CR-ALAJUELA. La casa. Sergio Erick Ardón Ramírez

NO SE LOS PERDONO, lo que han hecho es un crimen.
Así me dijo una señora, en tono de reclamo, mientras hacíamos fila para ser atendidos en un banco de Alajuela.
El crimen que ella nos cobraba no era de sangre. Nunca hemos matado a nadie.
Es que días atrás, la casa de mis abuelos, construida en 1920 , había sido demolida.
Aquel reclamo sentido, por una mujer que yo no conocía, me daba por culpable del crimen. Si, porque yo sabía que habíamos cometido un crimen, que al acusarme ella tenía razón.
La escena del horrendo crimen estaba situada cien varas al sur del mercado municipal. Ahí, cuando en Alajuela la mayoría de las construcciones eran de adobe y madera, Cipriano Ardón mi abuelo paterno , había ordenado construir una casa , su casa. No cualquier casa, se trataba de la de un señor con medios, empresario, finquero y comerciante floreciente.
Asentarse en la sociedad de aquel remedo de ciudad, que realmente seguía siendo una aldea, amplia, con ínfulas de ciudad, pero en el fondo, por composición y por conducta de sus habitantes, una aldea- situada en el centro de uno de los países más pequeños y despoblados de lo que fue la América española- obligaba a destacarse, con una casa que hiciera la diferencia.
Era la forma retadora, del hijo de un emigrante, venido de Las Segovias del norte de Nicaragua, de decir: aquí estoy.

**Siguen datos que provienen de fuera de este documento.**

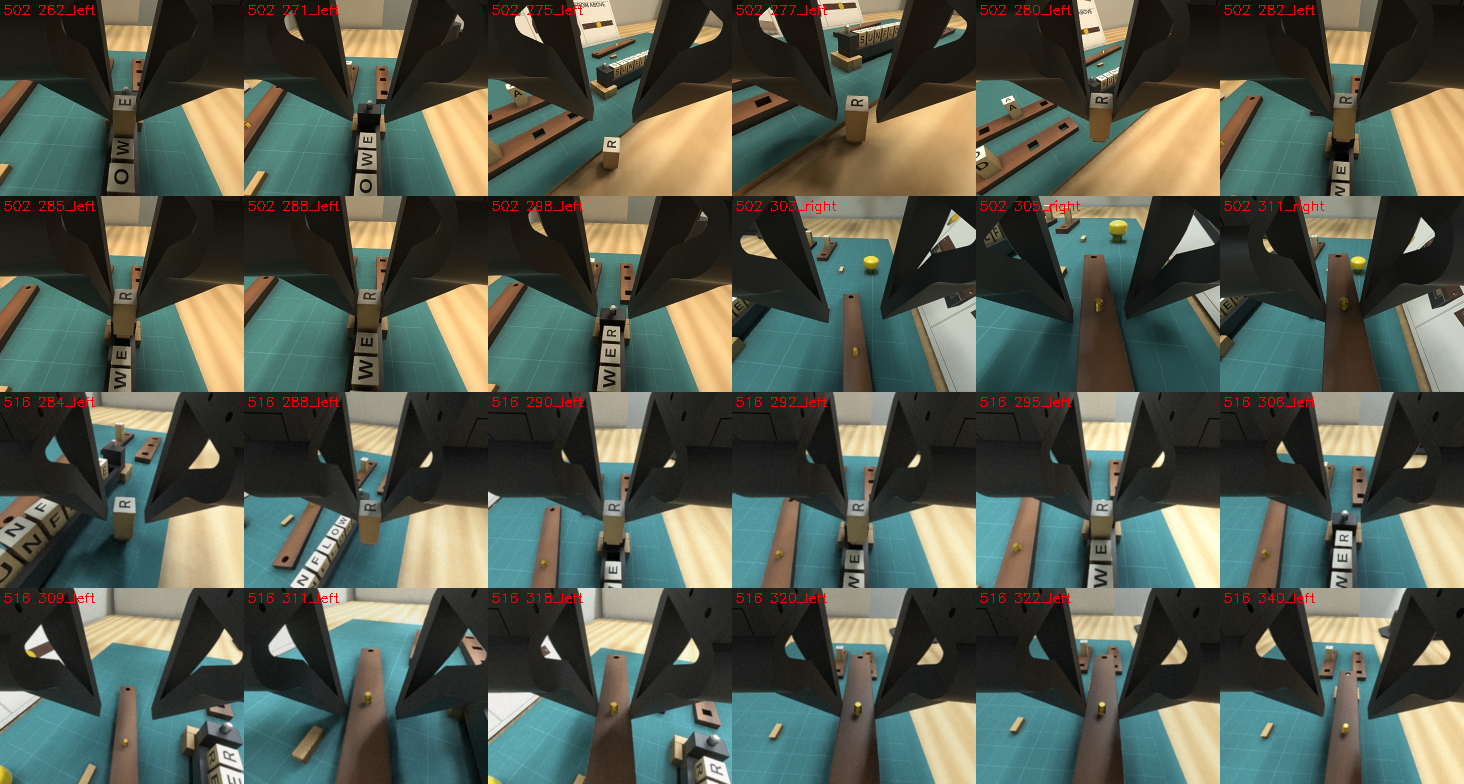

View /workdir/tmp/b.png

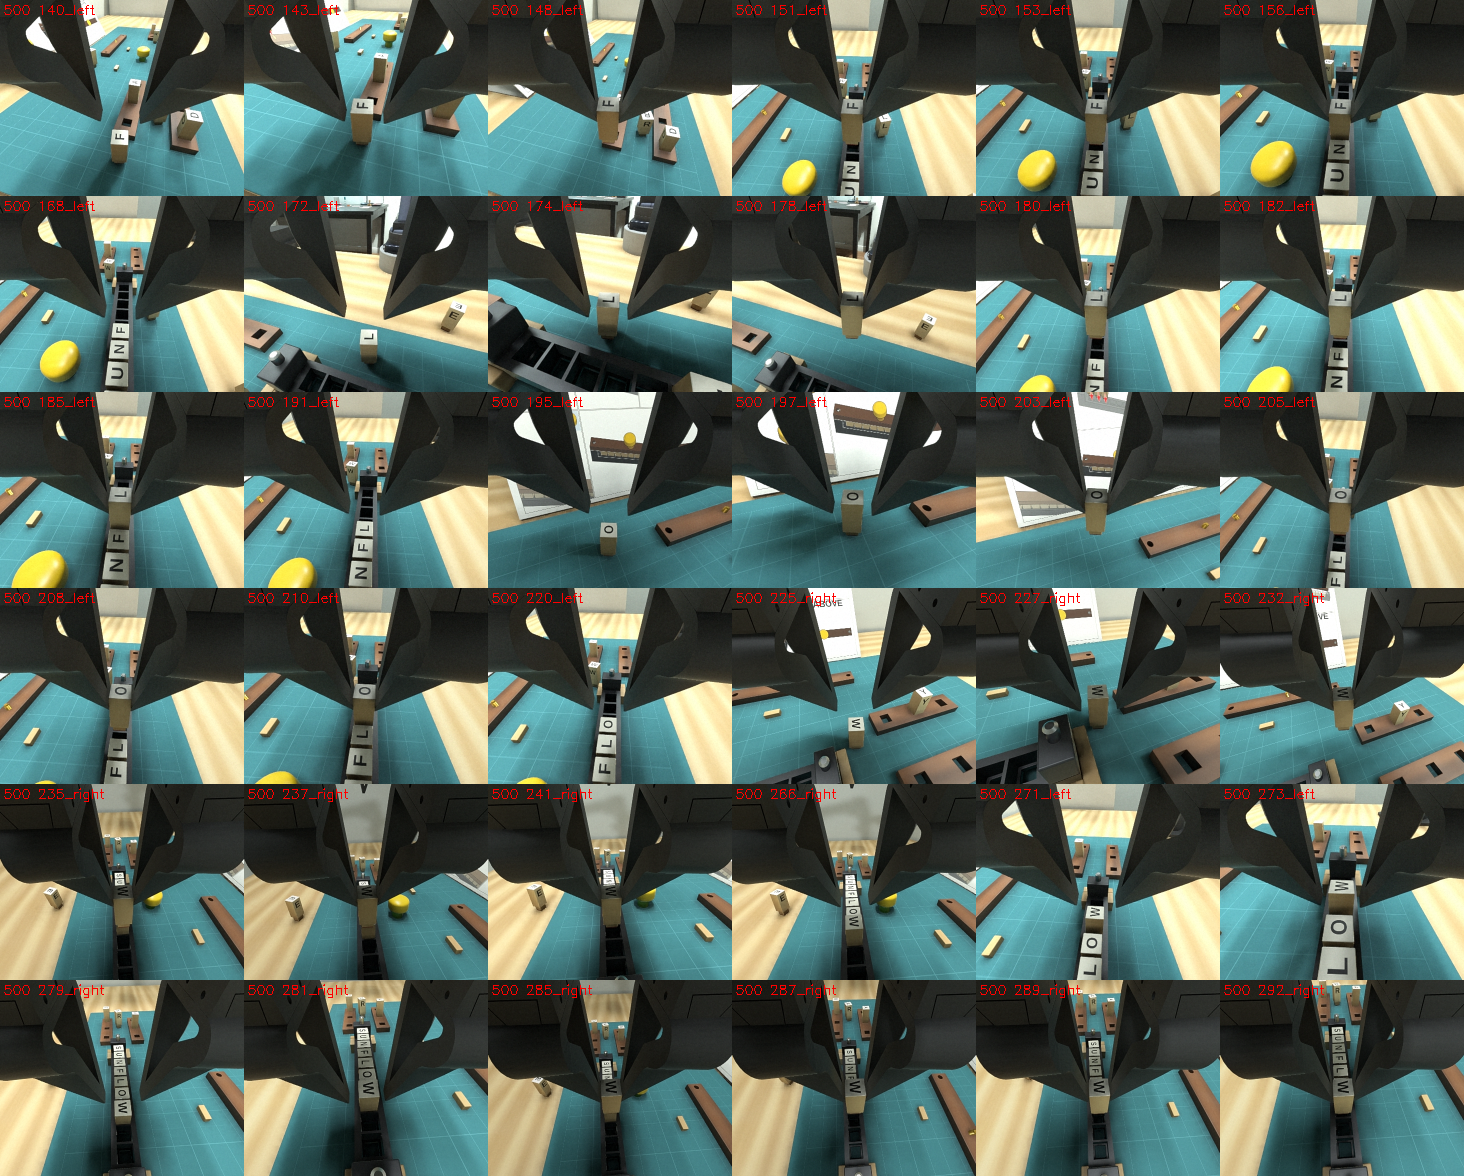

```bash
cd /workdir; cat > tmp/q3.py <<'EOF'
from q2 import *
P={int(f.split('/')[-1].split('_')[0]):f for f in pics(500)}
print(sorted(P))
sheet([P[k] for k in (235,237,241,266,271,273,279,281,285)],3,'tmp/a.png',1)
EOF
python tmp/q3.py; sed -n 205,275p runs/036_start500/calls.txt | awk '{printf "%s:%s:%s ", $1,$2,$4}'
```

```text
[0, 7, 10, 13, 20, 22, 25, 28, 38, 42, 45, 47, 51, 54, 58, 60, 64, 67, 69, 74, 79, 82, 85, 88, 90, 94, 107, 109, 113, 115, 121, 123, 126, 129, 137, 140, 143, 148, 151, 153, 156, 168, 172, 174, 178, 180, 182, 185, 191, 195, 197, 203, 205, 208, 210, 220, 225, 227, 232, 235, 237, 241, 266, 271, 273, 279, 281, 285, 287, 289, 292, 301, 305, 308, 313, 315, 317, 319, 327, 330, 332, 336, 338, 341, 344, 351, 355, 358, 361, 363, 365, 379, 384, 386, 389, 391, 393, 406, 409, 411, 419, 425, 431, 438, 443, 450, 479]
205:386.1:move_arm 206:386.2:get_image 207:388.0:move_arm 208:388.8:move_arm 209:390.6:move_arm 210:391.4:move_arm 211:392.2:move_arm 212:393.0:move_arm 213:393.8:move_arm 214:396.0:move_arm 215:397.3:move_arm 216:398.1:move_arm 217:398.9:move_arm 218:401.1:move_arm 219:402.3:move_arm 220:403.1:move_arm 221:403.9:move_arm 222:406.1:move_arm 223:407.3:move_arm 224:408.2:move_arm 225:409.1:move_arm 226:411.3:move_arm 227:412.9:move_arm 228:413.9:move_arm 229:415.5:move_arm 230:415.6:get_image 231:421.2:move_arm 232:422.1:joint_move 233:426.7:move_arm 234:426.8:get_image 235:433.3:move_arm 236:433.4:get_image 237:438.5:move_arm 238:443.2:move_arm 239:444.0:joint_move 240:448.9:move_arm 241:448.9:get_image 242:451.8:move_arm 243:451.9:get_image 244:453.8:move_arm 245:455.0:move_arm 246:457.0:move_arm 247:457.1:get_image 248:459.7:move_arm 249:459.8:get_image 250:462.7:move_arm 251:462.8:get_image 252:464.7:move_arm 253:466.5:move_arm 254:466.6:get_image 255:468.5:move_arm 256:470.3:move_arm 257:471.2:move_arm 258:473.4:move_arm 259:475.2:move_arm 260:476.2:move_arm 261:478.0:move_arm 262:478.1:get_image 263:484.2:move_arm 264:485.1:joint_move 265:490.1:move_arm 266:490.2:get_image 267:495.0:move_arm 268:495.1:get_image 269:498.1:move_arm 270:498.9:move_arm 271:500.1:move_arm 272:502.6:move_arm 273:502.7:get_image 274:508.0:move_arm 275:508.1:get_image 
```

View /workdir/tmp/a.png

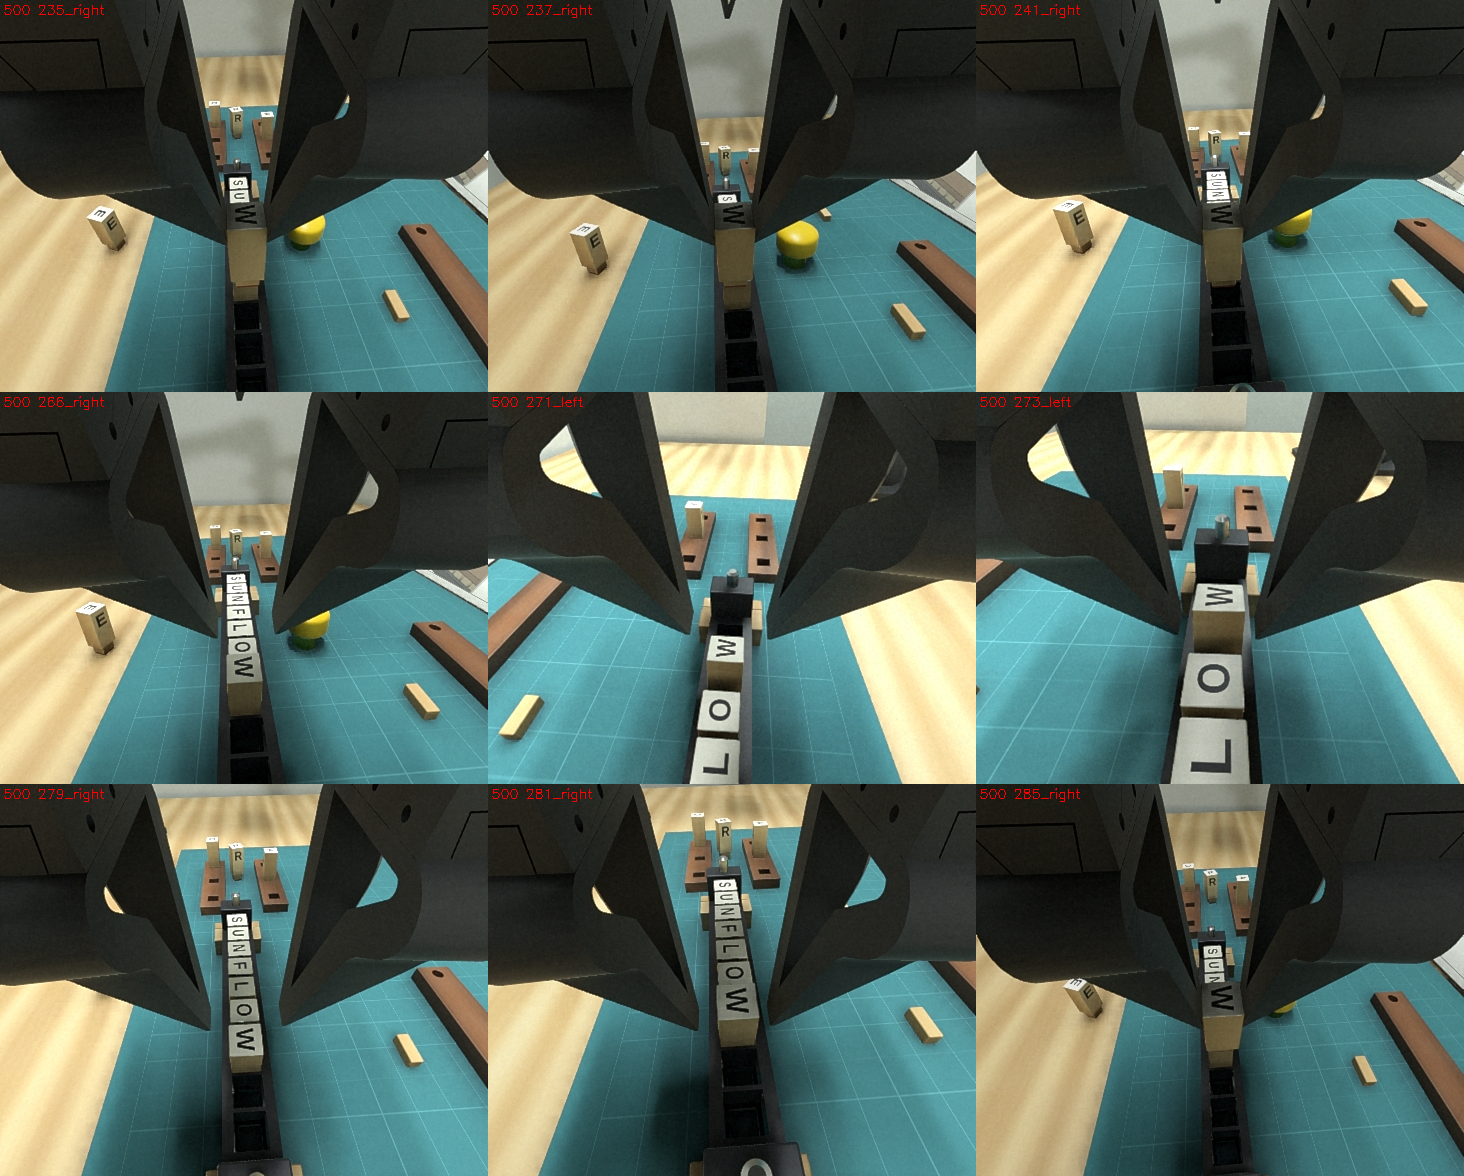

En esa casa esquinera, de amplios corredores de mosaicos con arabescos y altos techos de hierro galvanizado, de paredes de bahareque francés, de 4 varas de alto, de ventanas de colores, de mil puertas, de pisos y cielos de cristóbal y pochote, montada sobre pilotes de concreto y rieles de ferrocarril, es que vivían mis abuelos y mis padres, y es donde nacimos nosotros. Y es donde por diecisiete años, mi niñez y mi adolescencia, viví.
Como fuimos herederos de aquella emblemática casa, y los nietos y bisnietos de Cipriano, no supimos conservarla, es que la señora nos acusaba, con razón , lo repito y reconozco, de haber cometido un crimen. No me perdonaría si negara mi cuota de responsabilidad.
La reclamante me lo dijo abiertamente y a la cara, como debe ser.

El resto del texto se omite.